Несмотря на характер его дела, сложение его рук было очень изящным, и на них не было ни рельефных морщин, ни мозолей, ни потертостей кожи, ни твердых подушечек, которые обычно становятся точно сухая земля у людей, которые долго занимаются каким-либо ремеслом.
— Очень приятно, — продолжил он, вернувшись на место. — Та-а-к… ну и что я для тебя могу сделать, Рита?
— Ну, у меня тут ремень… кожаный. Он порвался, и его нужно как-то сшить, закрепить, вот… — она говорила путанно, параллельно пытаясь показать что-то руками и жестами, к тому же теребя и перекладывая из рук в руки кожаные ремешки, словно маленький ребенок пытается засунуть деревянный кубик в треугольное отверстие, — еще, наверное, проколоть надо… чтобы на поясе носить… он вообще на бедрах, но… вот… — закончила она неуверенно и улыбнулась.
— Та-а-к, — продолжал тянуть мастер, даже не смотря на ремень, — А как бы это ты сделала?
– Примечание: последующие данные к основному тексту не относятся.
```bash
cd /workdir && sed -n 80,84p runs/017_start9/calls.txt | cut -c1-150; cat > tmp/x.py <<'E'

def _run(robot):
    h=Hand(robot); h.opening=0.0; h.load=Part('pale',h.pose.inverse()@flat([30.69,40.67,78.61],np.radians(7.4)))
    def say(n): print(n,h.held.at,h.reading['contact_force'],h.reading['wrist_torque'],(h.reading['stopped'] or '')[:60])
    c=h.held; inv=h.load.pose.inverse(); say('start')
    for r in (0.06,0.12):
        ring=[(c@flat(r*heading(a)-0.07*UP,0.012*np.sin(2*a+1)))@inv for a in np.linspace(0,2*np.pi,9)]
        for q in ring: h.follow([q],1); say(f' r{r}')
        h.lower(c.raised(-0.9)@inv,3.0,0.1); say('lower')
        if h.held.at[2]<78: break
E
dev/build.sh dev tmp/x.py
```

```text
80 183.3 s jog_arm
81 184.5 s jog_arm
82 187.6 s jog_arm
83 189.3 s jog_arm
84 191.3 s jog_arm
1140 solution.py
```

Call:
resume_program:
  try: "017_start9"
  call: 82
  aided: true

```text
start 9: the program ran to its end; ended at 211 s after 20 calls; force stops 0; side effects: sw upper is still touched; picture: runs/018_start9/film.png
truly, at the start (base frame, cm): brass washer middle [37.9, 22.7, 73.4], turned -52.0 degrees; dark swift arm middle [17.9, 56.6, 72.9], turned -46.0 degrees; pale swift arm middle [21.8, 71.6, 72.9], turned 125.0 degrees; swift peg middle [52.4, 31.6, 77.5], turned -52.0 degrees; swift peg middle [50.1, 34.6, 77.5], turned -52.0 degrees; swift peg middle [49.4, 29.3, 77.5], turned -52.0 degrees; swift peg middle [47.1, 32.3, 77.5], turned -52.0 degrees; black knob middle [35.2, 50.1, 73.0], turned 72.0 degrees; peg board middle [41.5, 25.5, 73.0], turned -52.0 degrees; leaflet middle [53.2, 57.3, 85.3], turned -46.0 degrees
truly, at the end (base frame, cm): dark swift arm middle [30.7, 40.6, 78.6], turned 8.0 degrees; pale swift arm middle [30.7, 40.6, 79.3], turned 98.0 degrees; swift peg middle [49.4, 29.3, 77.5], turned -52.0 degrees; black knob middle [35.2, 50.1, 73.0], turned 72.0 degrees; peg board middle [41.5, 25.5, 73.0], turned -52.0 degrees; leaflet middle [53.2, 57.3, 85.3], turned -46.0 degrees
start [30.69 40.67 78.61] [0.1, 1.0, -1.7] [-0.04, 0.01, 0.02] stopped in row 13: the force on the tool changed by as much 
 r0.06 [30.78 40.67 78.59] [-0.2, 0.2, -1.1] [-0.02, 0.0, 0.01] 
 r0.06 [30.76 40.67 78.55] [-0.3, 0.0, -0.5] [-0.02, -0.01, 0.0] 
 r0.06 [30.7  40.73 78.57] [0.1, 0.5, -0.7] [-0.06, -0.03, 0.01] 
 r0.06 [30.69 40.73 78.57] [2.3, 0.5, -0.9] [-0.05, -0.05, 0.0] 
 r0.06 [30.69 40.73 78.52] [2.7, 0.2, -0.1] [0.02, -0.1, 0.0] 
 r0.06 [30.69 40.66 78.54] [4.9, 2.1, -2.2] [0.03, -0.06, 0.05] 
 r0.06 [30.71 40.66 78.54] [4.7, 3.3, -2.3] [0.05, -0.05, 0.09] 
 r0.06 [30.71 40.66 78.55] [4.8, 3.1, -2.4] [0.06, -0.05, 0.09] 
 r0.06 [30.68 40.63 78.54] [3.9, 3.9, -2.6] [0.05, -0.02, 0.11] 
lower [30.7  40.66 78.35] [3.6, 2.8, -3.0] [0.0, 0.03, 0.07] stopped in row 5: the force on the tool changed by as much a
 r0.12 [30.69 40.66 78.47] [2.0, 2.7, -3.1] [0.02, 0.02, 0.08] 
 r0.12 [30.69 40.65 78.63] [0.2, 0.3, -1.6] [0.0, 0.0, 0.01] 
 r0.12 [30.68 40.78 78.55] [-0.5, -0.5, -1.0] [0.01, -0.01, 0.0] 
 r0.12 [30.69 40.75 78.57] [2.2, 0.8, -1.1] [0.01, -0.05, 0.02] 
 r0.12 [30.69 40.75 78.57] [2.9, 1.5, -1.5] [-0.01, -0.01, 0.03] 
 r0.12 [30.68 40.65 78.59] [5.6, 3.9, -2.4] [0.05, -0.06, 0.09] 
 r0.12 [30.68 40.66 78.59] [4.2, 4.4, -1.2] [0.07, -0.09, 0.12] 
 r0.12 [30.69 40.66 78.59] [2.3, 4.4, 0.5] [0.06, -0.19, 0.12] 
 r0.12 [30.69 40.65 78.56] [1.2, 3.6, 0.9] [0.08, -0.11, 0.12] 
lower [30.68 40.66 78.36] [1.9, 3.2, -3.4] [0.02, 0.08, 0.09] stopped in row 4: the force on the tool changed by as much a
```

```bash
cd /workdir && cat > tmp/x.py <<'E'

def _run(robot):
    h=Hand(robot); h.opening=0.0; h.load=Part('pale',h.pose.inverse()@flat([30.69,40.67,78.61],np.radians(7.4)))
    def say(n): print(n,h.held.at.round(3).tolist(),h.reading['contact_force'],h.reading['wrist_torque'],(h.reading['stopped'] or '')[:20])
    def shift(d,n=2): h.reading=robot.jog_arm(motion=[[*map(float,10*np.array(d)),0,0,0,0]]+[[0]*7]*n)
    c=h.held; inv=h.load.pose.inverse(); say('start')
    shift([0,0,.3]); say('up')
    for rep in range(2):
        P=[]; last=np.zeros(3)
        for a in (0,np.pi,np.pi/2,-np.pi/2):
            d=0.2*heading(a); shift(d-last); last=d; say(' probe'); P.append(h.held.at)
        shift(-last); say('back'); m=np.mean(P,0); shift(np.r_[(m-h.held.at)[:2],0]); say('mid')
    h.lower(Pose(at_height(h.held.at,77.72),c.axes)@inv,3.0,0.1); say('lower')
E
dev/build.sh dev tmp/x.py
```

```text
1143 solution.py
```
— Я-я… не знаю, — смутилась она, — может, как-то внахлест? И заклепками придавить… — она повертела в руках ремешки, а затем, подняв тон, продолжила, — Не знаю, я поэтому к Вам и пришла… Вы же мастер.
— Ну да. Я мастер. Но вот ты бы как сделала? А? Рита…
Она улыбнулась, как-то сначала расширив, потом отведя глаза.
— Чем ты занимаешься, Рита? — продолжил мастер, — ты присаживайся-присаживайся…
— Я учусь в меде… — ответила она, садясь обратно в кресло.
— Ты не торопишься? Мы сейчас вместе с тобой все сделаем…
— Конечно, сейчас… если ты не торопишься.
— Нет… не тороплюсь, — сказала она неуверенно. — Но я думала, что я оставлю ремень… телефон… а потом заберу, когда будет готово.
— Тебе что ли не нужен ремень?
— Вот, сейчас и сделаем… — он, наконец, взял два куска ремня в руки, — так как, ты говоришь, ты бы сделала?
— Не знаю, говорю же… думала, может, внахлест…
— Вот так? — спросил он, соединяя две части ремня, по-видимому, не так, как имела ввиду девушка.
— Нет. Не совсем… Внахлест. Там, где порван.
— Так? — показывал он снова неправильно.
— Нет же, — сказала она, усмехнувшись, а затем встала и попробовала сама показать, взяв ремешки в руки, — Как-то так. Послушайте, вы вообще знаете, как это сделать? Может, я просто зря трачу Ваше время?!
— Нет, мое время ты не тратишь, — отмахнулся он. — А ты знаешь, как это делать?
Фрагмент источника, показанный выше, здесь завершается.